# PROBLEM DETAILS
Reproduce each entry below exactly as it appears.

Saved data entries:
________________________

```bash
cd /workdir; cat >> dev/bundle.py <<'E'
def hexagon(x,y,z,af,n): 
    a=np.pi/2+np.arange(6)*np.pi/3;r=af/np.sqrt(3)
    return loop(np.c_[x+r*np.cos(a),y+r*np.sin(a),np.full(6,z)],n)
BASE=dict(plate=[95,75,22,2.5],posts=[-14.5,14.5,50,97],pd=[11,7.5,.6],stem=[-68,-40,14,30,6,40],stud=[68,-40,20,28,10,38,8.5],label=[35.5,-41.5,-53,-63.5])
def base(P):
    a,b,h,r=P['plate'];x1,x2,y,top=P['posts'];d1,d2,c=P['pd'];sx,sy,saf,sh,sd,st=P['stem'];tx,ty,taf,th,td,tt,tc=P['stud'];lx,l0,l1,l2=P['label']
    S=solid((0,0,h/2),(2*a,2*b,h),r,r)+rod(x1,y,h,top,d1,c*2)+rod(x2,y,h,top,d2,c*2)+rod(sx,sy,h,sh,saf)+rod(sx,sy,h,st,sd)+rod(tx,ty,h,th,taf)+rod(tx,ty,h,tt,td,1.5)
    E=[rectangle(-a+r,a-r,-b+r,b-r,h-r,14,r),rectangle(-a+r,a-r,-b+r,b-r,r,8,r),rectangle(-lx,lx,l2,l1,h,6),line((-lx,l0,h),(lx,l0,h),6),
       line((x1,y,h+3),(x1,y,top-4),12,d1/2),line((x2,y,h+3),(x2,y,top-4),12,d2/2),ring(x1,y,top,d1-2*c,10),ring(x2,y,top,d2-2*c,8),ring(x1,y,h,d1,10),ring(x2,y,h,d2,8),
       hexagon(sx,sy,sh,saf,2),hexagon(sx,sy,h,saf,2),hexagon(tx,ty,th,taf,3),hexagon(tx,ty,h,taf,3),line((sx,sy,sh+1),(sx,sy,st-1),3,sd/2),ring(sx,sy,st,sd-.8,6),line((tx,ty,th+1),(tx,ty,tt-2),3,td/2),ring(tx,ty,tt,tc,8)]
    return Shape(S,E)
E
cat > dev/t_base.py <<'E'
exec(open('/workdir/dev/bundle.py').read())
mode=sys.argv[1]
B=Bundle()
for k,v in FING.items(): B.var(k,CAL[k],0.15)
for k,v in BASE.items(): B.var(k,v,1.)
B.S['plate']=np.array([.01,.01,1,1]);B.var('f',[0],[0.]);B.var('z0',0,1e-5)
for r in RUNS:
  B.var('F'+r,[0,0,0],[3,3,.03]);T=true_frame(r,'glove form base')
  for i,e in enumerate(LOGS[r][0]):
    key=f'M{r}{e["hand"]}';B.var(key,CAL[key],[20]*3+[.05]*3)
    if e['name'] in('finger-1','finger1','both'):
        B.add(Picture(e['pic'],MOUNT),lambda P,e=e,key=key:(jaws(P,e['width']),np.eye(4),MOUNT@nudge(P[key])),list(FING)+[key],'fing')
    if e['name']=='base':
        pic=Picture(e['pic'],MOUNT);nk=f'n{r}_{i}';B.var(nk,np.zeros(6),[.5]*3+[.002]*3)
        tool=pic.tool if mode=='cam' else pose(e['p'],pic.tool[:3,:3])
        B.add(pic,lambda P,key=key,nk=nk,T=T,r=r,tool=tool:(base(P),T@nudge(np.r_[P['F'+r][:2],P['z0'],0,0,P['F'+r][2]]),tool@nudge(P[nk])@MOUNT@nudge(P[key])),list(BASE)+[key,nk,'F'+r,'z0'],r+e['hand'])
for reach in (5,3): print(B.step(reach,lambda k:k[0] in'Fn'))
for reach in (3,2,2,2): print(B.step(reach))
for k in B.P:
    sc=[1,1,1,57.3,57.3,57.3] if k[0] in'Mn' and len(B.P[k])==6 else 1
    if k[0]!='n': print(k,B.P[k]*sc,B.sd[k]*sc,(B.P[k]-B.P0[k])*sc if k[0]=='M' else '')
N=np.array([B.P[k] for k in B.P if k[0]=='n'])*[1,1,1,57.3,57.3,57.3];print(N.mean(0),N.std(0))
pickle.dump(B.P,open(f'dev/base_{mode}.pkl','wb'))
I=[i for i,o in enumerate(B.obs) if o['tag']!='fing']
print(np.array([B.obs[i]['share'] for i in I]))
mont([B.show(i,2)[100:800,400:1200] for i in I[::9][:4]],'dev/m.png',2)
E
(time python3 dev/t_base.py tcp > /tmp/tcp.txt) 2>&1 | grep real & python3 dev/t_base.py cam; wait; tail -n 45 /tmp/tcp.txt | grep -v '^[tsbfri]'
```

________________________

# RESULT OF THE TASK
```bash
cd /workdir; cat >> dev/bundle.py <<'E'
def hexagon(x,y,z,af,n): 
    a=np.pi/2+np.arange(6)*np.pi/3;r=af/np.sqrt(3)
    return loop(np.c_[x+r*np.cos(a),y+r*np.sin(a),np.full(6,z)],n)
BASE=dict(plate=[95,75,22,2.5],posts=[-14.5,14.5,50,97],pd=[11,7.5,.6],stem=[-68,-40,14,30,6,40],stud=[68,-40,20,28,10,38,8.5],label=[35.5,-41.5,-53,-63.5])
def base(P):
    a,b,h,r=P['plate'];x1,x2,y,top=P['posts'];d1,d2,c=P['pd'];sx,sy,saf,sh,sd,st=P['stem'];tx,ty,taf,th,td,tt,tc=P['stud'];lx,l0,l1,l2=P['label']
    S=solid((0,0,h/2),(2*a,2*b,h),r,r)+rod(x1,y,h,top,d1,c*2)+rod(x2,y,h,top,d2,c*2)+rod(sx,sy,h,sh,saf)+rod(sx,sy,h,st,sd)+rod(tx,ty,h,th,taf)+rod(tx,ty,h,tt,td,1.5)
    E=[rectangle(-a+r,a-r,-b+r,b-r,h-r,14,r),rectangle(-a+r,a-r,-b+r,b-r,r,8,r),rectangle(-lx,lx,l2,l1,h,6),line((-lx,l0,h),(lx,l0,h),6),
       line((x1,y,h+3),(x1,y,top-4),12,d1/2),line((x2,y,h+3),(x2,y,top-4),12,d2/2),ring(x1,y,top,d1-2*c,10),ring(x2,y,top,d2-2*c,8),ring(x1,y,h,d1,10),ring(x2,y,h,d2,8),
       hexagon(sx,sy,sh,saf,2),hexagon(sx,sy,h,saf,2),hexagon(tx,ty,th,taf,3),hexagon(tx,ty,h,taf,3),line((sx,sy,sh+1),(sx,sy,st-1),3,sd/2),ring(sx,sy,st,sd-.8,6),line((tx,ty,th+1),(tx,ty,tt-2),3,td/2),ring(tx,ty,tt,tc,8)]
    return Shape(S,E)
E
cat > dev/t_base.py <<'E'
exec(open('/workdir/dev/bundle.py').read())
mode=sys.argv[1]
B=Bundle()
for k,v in FING.items(): B.var(k,CAL[k],0.15)
for k,v in BASE.items(): B.var(k,v,1.)
B.S['plate']=np.array([.01,.01,1,1]);B.var('f',[0],[0.]);B.var('z0',0,1e-5)
for r in RUNS:
  B.var('F'+r,[0,0,0],[3,3,.03]);T=true_frame(r,'glove form base')
  for i,e in enumerate(LOGS[r][0]):
    key=f'M{r}{e["hand"]}';B.var(key,CAL[key],[20]*3+[.05]*3)
    if e['name'] in('finger-1','finger1','both'):
        B.add(Picture(e['pic'],MOUNT),lambda P,e=e,key=key:(jaws(P,e['width']),np.eye(4),MOUNT@nudge(P[key])),list(FING)+[key],'fing')
    if e['name']=='base':
        pic=Picture(e['pic'],MOUNT);nk=f'n{r}_{i}';B.var(nk,np.zeros(6),[.5]*3+[.002]*3)
        tool=pic.tool if mode=='cam' else pose(e['p'],pic.tool[:3,:3])
        B.add(pic,lambda P,key=key,nk=nk,T=T,r=r,tool=tool:(base(P),T@nudge(np.r_[P['F'+r][:2],P['z0'],0,0,P['F'+r][2]]),tool@nudge(P[nk])@MOUNT@nudge(P[key])),list(BASE)+[key,nk,'F'+r,'z0'],r+e['hand'])
for reach in (5,3): print(B.step(reach,lambda k:k[0] in'Fn'))
for reach in (3,2,2,2): print(B.step(reach))
for k in B.P:
    sc=[1,1,1,57.3,57.3,57.3] if k[0] in'Mn' and len(B.P[k])==6 else 1
    if k[0]!='n': print(k,B.P[k]*sc,B.sd[k]*sc,(B.P[k]-B.P0[k])*sc if k[0]=='M' else '')
N=np.array([B.P[k] for k in B.P if k[0]=='n'])*[1,1,1,57.3,57.3,57.3];print(N.mean(0),N.std(0))
pickle.dump(B.P,open(f'dev/base_{mode}.pkl','wb'))
I=[i for i,o in enumerate(B.obs) if o['tag']!='fing']
print(np.array([B.obs[i]['share'] for i in I]))
mont([B.show(i,2)[100:800,400:1200] for i in I[::9][:4]],'dev/m.png',2)
E
(time python3 dev/t_base.py tcp > /tmp/tcp.txt) 2>&1 | grep real & python3 dev/t_base.py cam; wait; tail -n 45 /tmp/tcp.txt | grep -v '^[tsbfri]'
```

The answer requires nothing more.